I could practically hear his teeth click together from across the room.

“Malik Reed said to get him evidence,” I pressed, dropping my hands to grip my thighs and pin him with a stare. “That tablet is evidence.”

He waved the unit at me. “This is enough to turn just about anyone on
me
, Riko. Look at what
you
did after a cursory examination.” A none-too-subtle nod to Laila's ruined door.

“Eat my dick,” I shot back. “You sent me into a trap at Plato's.”

His nostrils flared; that look he got when I'd just said something he found offensive. “The hell I did.”

Oh, for fuck's sake. I didn't have the time or the patience to play the blame game anymore. He said, she said, they
all
had something to say, and right now, I was way too confused to sort it all out. “Look,” I said sharply, once more surging to my feet with way more energy than I would have figured I'd had stored.

Digo took a barefoot step back.

My heart slammed again.

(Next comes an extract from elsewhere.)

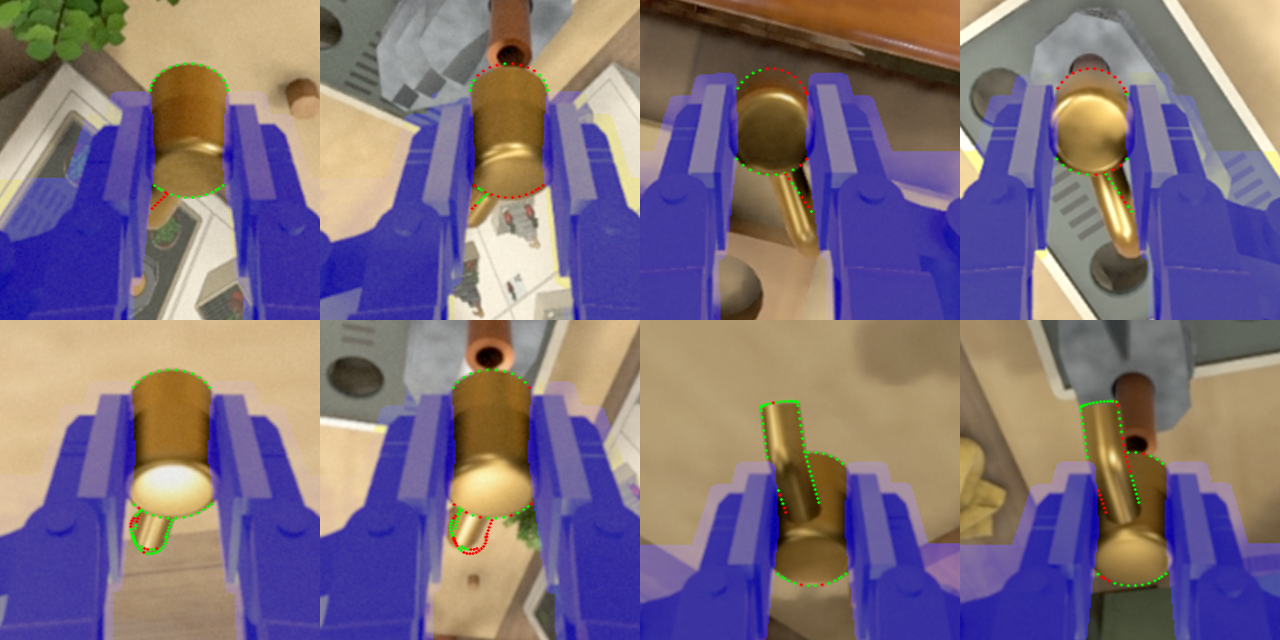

I forced myself to stay still, hands fisted at my side.

Christ on a pipe, I wanted to hurt something.

His expression told me I wasn't hiding it.

“Look,” I repeated, deliberately going for calm. “Taylor Jax sent me to Jim.”

Digo wasn't enough of an actor to mask his surprise.

“Yeah,” I said to his silent question. “It surprised me, too. You know what else surprised me?” When he only looked at me, that same wariness warning me I was sprouting another head right in front of his eyes, I bared my teeth. “That you hired him to go looking for me.”

The black fan of his lashes narrowed. I expected him to deny it. He didn't bother. “I used what I could.”

“Yeah, well.” I rolled my shoulder uncomfortably. Not because it hurt – the ache had mellowed, finally – but because I didn't know what else to do. “Thanks, at least, for trying.” His mouth tightened, and I shot him a faint, bitter smile. “Even if you only wanted to find me to kill me.”

He didn't deny that, either. “Jax failed.”

“And he knows it.” A shaft of amusement split my anger into something mildly more tolerable. I took a deep breath. “Thanks for that, too. Humility burns Jax like holy water.”

Indigo held my gaze for a quiet moment, his face unreadable. The tension in his shoulders eased a fraction. “Yeah, well.” A repeat of my own discomfort. “You're welcome.”

We stood awkwardly for a moment, caught in a tangled web of our uncertainties. Old friendships, new hatreds. So much doubt.

I didn't know how to address it – any of it. All I could do was try to find the information that would explain all of this – my memory gap, Nanji's conversion. I had to make this better the only way I knew how.